One story, among many that could be told: in 1984, I visited a house he and his wife were renting, far out of his usual urban haunts in the woods beyond suburbia. He said, “You like Dylan, right?” I demurred, saying I’d quit listening so much to Bob since he went all Jesus-freaky. G, excitedly: “You gotta listen to this album. Guy from Dire Straits on guitar. You gotta listen to Infidels.” Sitting me down and beginning to roll joints, he made me listen until I was almost unable to find my way back into the city. (A great, and mostly unrepeatable album. We speculated on who Dylan was talking about in “Man of Peace.” I can’t think of many people with whom I could have had that conversation.)
He worked for years and years, toward the end, at our local university’s computer department, night shift (as I myself worked nights and often wound up meeting him at crazy hours to do a deal, have a beer, discuss war and finance), but they let him go just one year before he would have earned retirement pay. Never one to just say the hell with it, he sought out any kind of work he could find at the university – to fill up that gap of time, even with a great drop in pay, it would be so worth it – and the job with the special monkeys, feeding them and cleaning their stalls, became his way out.
“They’re pretty smart,” he would say, and then sheepishly admit that one Capuchin mother had torn through his protective glove. “I wear two pairs of gloves now.”
If he felt resentment at his employer – well, he had to. “They fire you and then your only option is to work with primate excrement for one year, like something in a fairy tale that scientists tell their kids each night or something – ”
Besides that, the monkeys were dangerous. “They told us that one of the preconditions of working there was this, that if certain of the monkeys bit us or scratched us, we might have to spend some time in quarantine.”
I was astounded. “So you could be bitten by one of your monkeys, get quarantined and be living in an undisclosed fucking location somewhere for weeks while they.”
G nodded, a thin half-smile on his face, and smoked his Kool.
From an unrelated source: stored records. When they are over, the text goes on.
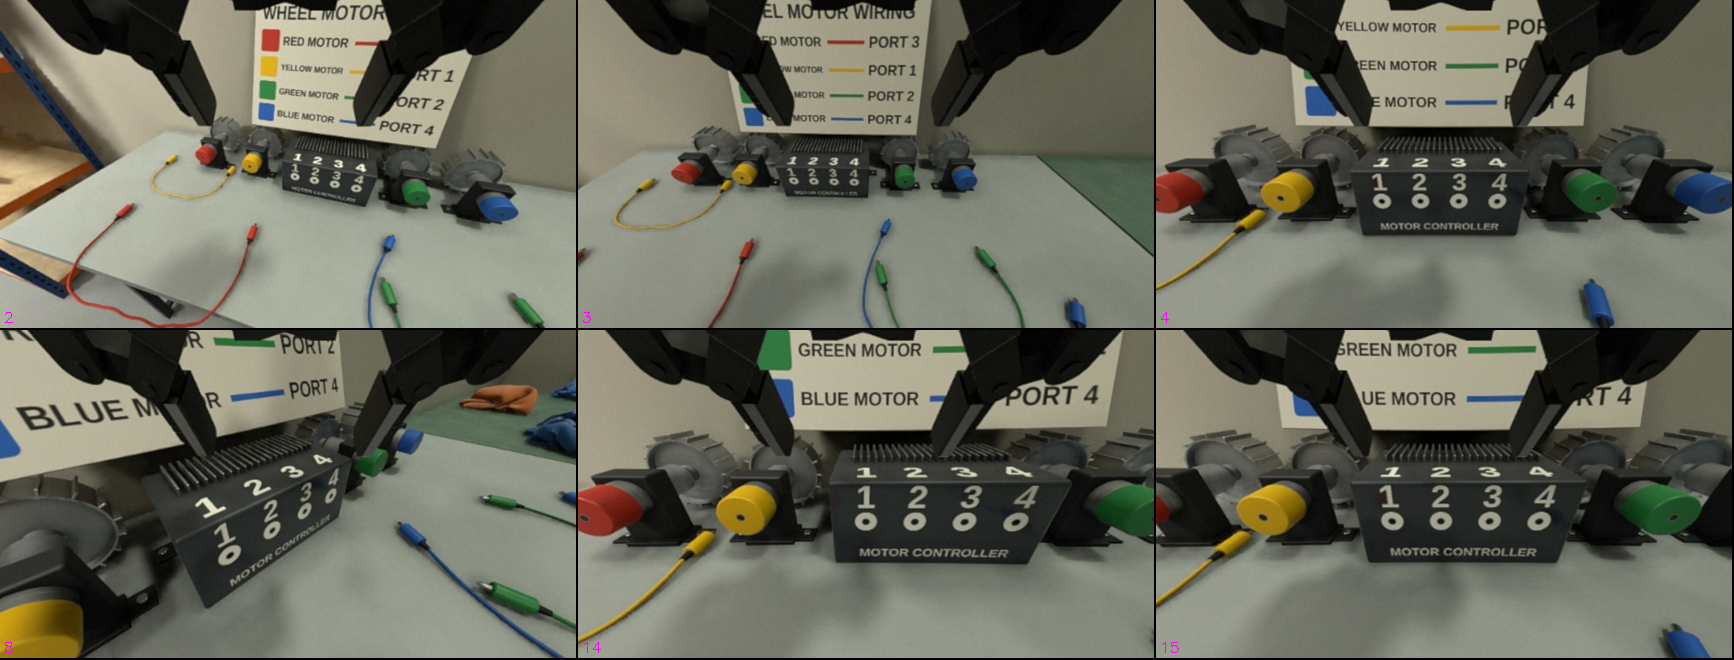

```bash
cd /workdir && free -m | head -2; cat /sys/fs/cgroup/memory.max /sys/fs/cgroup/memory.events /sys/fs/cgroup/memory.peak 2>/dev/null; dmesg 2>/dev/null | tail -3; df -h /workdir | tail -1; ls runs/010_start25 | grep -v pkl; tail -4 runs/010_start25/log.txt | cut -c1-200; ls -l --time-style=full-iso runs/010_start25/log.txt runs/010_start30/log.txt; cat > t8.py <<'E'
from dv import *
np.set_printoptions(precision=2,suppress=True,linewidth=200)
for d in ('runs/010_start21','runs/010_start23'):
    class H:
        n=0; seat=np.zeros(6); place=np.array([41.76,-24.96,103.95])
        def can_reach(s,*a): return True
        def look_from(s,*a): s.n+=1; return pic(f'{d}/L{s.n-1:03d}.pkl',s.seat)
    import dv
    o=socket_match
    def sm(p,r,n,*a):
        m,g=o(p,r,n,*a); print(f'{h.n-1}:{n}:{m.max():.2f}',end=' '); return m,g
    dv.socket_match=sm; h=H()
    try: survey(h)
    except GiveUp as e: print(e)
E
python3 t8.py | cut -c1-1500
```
He pushed on, finished up the year of work with the monkeys, all the while cultivating friendships, travelling, living life as he wished, ignoring a bad pain in his shoulder-blade for months and months until, said a friend, he could ignore it no more. They were about right when they gave him 6 months to a year, depending on how the treatments went. I saw him shortly after this and he looked exactly as I would probably have looked in that situation: stunned, not quite able to process it. I personally could not stand to watch and drove off – I wouldn’t want to talk to anyone, is what I thought. But it was probably much different for G. Doubtless he went home and called his parents or other relatives, to give them the dour news. He started making preparations for whatever came next. Did he take one last trip to Mexico at this point, or had he already said his goodbyes to the country he loved so much?
Treatments and then in a few months, hospice – this is what came next. Everyone of a certain age is sure to have seen the ravages of death-bringing illnesses, and I did not have to follow G around to know what was happening with him. It seemed that I rarely saw him anywhere, and I will admit that I often pushed my mind away from the thought of visiting him. Friends who had seen him often told me of his increasingly weakened state. “But his mind’s still sharp.”
I went on over and knocked on his door.
“Here,” he said, turning on his laptop, “come on in, sit down right here.”
“How are you doing?” I put an arm across his back, about to give him a hug.
“Don’t touch me, it hurts.” Startled, I pull back and now notice he has special clothes that seem to have been pinned together in a peculiar way. He doesn’t seem to be able to raise his chin from his chest but still manages to peer at the laptop screen as it warms up. One of his relatives, a quiet and demure lady, sits watching TV.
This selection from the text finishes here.